F-statistic: 34.49 on 3 and 186 DF, p-value: <2.2e−16, given the small pvalue, which is much below 0.05 indicates the model has some level of validity.

Multiple R-squared: 0.3574, Adjusted R-squared: 0.3471 - The model only accounts for roughly 36% of the data’s variation.

Are the assumptions of simple linear regression met?

  1. Linearity: The relationship between X and the mean of Y is not linear. Based on the Residuals vs. Fitted plot, the the red line exhibits a quadratic relationship and is not linear.

  2. Homoscedasticity: The variance of residual is not the same for any value of X. The Scale-Location plot shows the residuals are not spread equally along the ranges of predictor.

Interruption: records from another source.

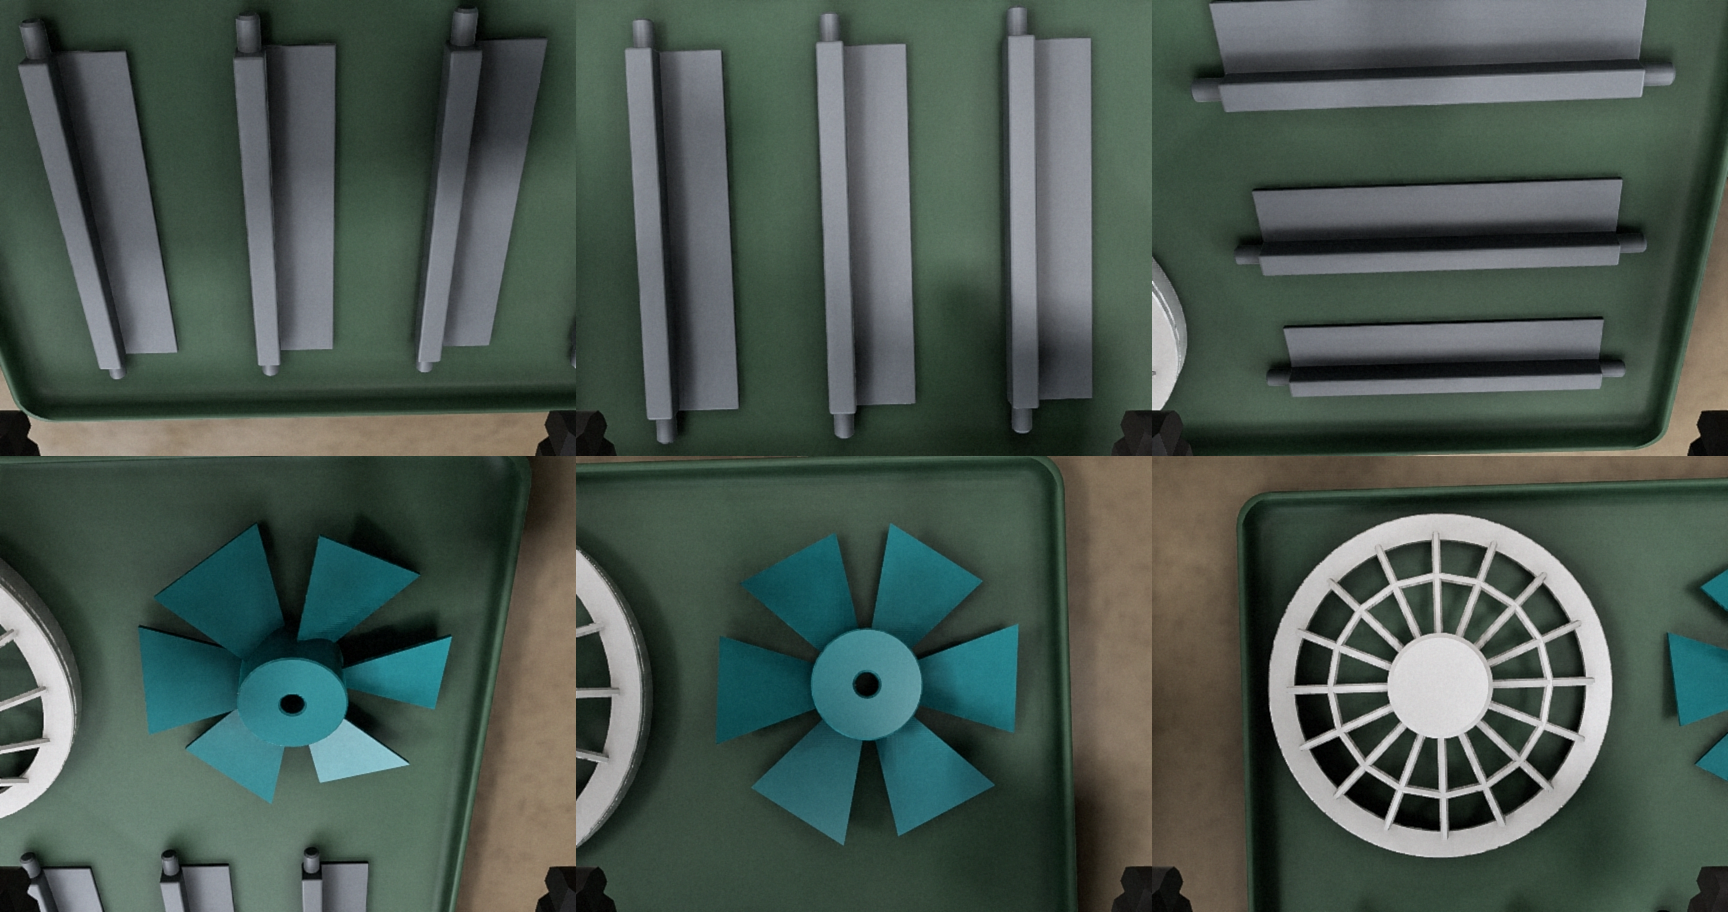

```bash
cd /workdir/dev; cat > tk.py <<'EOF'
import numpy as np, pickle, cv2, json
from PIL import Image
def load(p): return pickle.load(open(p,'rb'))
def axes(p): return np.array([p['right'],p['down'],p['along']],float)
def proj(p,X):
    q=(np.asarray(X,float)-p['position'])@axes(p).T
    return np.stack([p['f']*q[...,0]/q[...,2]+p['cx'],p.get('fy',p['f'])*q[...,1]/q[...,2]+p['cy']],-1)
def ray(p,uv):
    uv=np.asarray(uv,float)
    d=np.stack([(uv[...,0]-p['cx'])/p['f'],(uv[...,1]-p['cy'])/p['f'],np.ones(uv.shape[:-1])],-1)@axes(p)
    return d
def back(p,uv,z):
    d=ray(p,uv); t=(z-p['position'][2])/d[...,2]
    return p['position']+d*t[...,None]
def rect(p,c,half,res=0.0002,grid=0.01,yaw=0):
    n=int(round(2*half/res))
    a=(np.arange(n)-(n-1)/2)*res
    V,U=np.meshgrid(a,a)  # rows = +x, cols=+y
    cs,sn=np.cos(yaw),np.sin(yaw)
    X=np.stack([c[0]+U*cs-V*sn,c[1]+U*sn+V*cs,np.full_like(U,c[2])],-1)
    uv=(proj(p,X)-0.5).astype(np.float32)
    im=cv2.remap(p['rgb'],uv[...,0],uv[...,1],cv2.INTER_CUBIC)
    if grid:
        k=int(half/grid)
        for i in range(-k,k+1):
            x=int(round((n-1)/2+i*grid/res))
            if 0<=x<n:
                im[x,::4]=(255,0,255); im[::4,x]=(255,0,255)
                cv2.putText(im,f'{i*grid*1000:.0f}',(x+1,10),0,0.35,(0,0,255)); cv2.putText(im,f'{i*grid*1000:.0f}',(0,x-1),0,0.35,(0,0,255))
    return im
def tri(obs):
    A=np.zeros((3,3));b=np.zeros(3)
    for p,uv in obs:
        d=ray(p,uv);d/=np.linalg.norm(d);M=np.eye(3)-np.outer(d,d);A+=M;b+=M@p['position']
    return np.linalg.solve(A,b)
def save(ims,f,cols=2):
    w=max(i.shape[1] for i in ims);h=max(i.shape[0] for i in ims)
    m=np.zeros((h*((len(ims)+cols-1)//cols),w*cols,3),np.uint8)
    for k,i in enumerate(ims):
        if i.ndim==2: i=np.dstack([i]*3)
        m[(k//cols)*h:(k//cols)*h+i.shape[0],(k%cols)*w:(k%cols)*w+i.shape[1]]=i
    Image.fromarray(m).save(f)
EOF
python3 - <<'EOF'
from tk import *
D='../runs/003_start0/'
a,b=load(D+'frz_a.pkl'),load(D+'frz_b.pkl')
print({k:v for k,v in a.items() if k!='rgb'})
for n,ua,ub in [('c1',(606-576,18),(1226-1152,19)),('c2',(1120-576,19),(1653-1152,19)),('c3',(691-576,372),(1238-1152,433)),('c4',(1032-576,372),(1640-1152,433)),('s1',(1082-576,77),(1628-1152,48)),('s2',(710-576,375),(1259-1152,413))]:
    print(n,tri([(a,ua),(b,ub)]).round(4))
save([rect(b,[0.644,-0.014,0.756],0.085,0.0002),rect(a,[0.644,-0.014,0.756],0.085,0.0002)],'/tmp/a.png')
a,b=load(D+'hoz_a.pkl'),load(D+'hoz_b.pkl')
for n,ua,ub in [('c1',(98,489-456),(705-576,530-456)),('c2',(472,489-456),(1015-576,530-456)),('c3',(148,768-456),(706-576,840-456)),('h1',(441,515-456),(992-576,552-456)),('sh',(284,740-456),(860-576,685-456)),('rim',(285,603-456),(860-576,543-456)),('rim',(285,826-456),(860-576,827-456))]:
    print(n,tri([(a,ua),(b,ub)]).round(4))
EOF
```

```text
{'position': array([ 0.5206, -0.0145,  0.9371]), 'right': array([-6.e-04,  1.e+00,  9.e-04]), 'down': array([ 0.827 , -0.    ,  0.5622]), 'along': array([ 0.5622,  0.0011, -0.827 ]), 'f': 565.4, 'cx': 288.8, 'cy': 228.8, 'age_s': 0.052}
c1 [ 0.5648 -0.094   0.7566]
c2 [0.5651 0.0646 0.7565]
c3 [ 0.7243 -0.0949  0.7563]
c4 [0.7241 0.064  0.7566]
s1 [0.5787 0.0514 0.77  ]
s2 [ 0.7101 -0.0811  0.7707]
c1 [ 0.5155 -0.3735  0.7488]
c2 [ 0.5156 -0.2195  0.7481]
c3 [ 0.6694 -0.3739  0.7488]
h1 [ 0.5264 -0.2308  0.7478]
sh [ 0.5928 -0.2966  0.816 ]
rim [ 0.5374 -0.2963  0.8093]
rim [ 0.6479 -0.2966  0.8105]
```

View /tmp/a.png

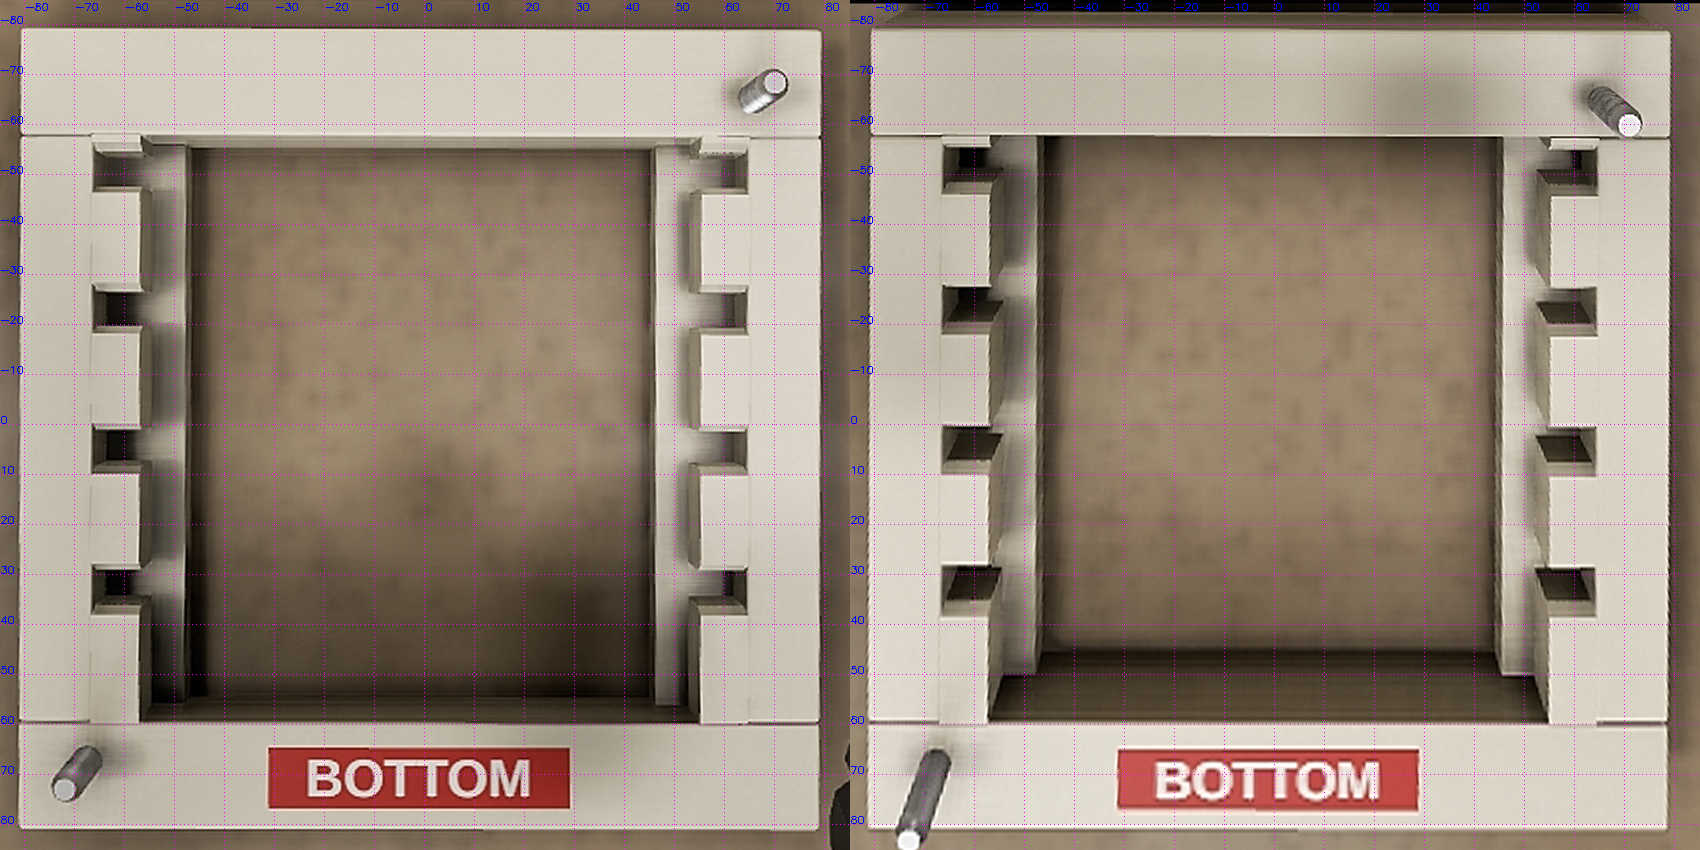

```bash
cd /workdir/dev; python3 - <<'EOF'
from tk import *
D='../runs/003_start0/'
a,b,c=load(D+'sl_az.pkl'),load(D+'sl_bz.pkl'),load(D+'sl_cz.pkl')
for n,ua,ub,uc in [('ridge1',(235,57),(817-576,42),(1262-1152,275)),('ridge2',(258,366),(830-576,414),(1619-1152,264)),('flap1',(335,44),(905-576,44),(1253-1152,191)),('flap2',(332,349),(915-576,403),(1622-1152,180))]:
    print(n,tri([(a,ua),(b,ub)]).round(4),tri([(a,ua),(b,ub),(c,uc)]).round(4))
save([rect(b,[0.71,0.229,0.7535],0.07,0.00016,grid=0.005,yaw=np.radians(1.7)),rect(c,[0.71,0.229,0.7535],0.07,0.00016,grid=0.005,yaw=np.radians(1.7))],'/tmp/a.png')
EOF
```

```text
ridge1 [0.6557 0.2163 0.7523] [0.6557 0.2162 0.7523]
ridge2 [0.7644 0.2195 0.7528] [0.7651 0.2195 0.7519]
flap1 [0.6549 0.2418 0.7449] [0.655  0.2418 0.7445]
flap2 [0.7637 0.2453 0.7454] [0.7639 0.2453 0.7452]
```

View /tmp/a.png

  3. Independence: Observations are not independent of each other. Upon examining the Residuals vs. Fitted plot, we can see a correlation between the variables.

  4. Multivariate Normality: The nearly normal residual condition doesn’t seem to be met based on the histogram of residuals shown below show the residuals are heavily left skew.

How good is the model? Are the assumptions of simple linear regression met?

The model is not that great given the criteria mentioned above because the conditions are not met

Question 5

Forecast LifeExp when PropMD=.03 and TotExp = 14. Does this forecast seem realistic? Why or why not?

Solution 5

b0 <- 6.277 * 10^1
b1 <- 1.497 * 10^3
b2 <- 7.233 * 10^-5
b3 <- -6.026 * 10^-3
#PropMD
x1 <- .03 
#TotExp
x2 <- 14 
y = b0 + (b1 * x1) + (b2 * x2) + (b3 * x1 * x2)
y
## [1] 107.6785
max(who$LifeExp)
## [1] 83
mean(who$LifeExp)
## [1] 67.37895

The forecasted life expectancy using the linear model from exercise 4 is 107.7. This forecast is unrealistic with the actual data because the maximum life expectancy from the WHO data is 83 and the mean of all life expectancies is 67.4.